Existing three-dimensional printers, which
build up objects from layers of melted metal powder, melted plastic powder
or quick-drying ink-jet ink, print relatively slowly because it takes
time for each layer to dry. And like that of their two-dimensional counterparts,
the print resolution, or feature size, is limited by the granular nature
of these processes.
University of Illinois researchers have come up with a new type
of quick-setting three-dimensional ink that works a bit like a microscopic
tube of toothpaste. The researchers' printer robotically deposits a continuous,
elastic-like ink filament into a liquid rather than putting ink drops
onto a surface.
The filament hardens in the liquid rapidly enough to allow for
printing three-dimensional structures that have features like unsupported
spanning elements. The process yields complete three-dimensional structures
in about five minutes, and provides resolutions that are close to two
orders of magnitude finer than existing methods, according to the researchers.

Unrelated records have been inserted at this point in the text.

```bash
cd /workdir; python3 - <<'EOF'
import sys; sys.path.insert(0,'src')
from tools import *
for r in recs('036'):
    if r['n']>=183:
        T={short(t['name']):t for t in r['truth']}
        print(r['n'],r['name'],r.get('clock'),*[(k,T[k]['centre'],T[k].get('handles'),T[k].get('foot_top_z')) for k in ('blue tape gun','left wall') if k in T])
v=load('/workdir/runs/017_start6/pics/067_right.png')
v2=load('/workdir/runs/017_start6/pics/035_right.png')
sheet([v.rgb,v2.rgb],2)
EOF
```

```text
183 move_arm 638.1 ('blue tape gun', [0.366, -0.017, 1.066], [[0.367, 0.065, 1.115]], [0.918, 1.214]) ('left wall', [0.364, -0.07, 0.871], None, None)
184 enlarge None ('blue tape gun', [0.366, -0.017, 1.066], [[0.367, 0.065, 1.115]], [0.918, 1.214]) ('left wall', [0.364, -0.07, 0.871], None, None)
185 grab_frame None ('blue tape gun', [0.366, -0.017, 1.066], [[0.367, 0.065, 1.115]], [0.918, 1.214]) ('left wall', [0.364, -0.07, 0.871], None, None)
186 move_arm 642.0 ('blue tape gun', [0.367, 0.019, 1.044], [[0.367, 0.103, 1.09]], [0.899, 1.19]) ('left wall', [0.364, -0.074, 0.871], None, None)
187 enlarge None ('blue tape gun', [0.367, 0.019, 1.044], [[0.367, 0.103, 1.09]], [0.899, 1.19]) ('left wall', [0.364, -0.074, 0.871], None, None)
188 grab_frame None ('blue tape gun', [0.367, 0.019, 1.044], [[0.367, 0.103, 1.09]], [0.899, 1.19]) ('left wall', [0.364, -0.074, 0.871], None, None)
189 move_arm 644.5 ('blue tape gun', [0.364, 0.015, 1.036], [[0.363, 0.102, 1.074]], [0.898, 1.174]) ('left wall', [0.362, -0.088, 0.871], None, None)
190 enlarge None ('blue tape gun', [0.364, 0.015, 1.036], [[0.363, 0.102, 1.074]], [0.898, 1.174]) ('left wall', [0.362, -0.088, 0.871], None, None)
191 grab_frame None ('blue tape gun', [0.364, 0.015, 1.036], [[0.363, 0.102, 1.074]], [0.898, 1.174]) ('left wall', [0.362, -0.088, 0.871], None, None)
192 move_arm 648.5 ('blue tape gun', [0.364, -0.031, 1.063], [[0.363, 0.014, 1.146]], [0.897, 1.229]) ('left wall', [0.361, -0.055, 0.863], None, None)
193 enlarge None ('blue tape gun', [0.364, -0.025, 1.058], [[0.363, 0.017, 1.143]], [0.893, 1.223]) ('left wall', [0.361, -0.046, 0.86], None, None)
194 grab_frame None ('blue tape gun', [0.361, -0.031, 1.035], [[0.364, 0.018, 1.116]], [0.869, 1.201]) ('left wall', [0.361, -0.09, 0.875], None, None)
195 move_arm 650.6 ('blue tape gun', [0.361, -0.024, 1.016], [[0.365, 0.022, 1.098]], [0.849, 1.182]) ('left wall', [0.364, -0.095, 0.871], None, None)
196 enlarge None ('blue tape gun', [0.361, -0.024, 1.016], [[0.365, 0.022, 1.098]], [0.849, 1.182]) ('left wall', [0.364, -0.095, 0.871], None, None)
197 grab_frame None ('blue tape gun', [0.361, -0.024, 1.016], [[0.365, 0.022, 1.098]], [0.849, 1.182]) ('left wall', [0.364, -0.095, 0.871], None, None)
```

The researchers' prototype has nozzles that vary in diameter from five
microns to 0.5 microns. A micron is one thousandth of a millimeter.
Because the resolution is so high, the process has the potential
to produce templates for structured materials, like photonic band gap
materials used to control light, microfluidic devices used for biological
and chemical testing, and bioscaffolds for tissue engineering.
The researchers are currently refining inks for structures made
from refractive-index materials like selenium and bioactive materials.
The method could be used in photonic bandgap and tissue engineering
applications in two to five years, according to the researchers. The work
appeared in the March 25, 2004 issue of Nature.